Oriental hellebores are easy to grow. They benefit from humus-rich soil, which drains freely but stays moist during the flowering period. If planted under trees, they’ll enjoy the partial shade. They dislike wind — especially when flowering — and fair poorly in deep shade or full sun.

Unlike most perennials, which need regular splitting, hellebores are best left untouched. John Massey recommends feeding once in early spring and again in August or September when new growth begins. I use chicken manure pellets (sparingly).

The least dangerous time to divide mature plants is in August, just before the roots come out of dormancy. Re-plant your divisions straight away, in moist, humus-rich soil.

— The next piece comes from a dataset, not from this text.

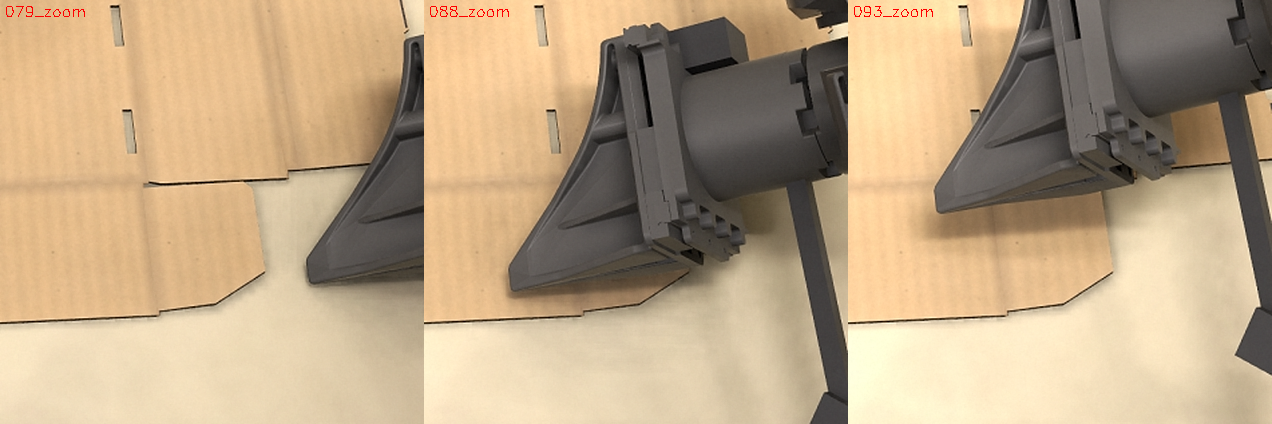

I cut all leaves away from my hellebores in late summer before the new season’s shoots emerge. That avoids the risk of black-spot disease being carried over from the old foliage.

Wonderful though fancy hybrids are, spare a little space for the prettiest of the wild species. My favourite, the Bosnian native Helleborus torquatus has divided leaves and flowers whose black sepal-backs contrast gorgeously with the flowers’ lime green interiors.

The Christmas rose, H. niger, is a superb species but only if it likes your soil.

When happy, in good loam and a sheltered corner, the big snow-white flowers are plentiful and long-lasting.

It’s also the best hellebore for picking and bringing indoors. Despite the festive the name, it seldom flowers until around Ash Wednesday.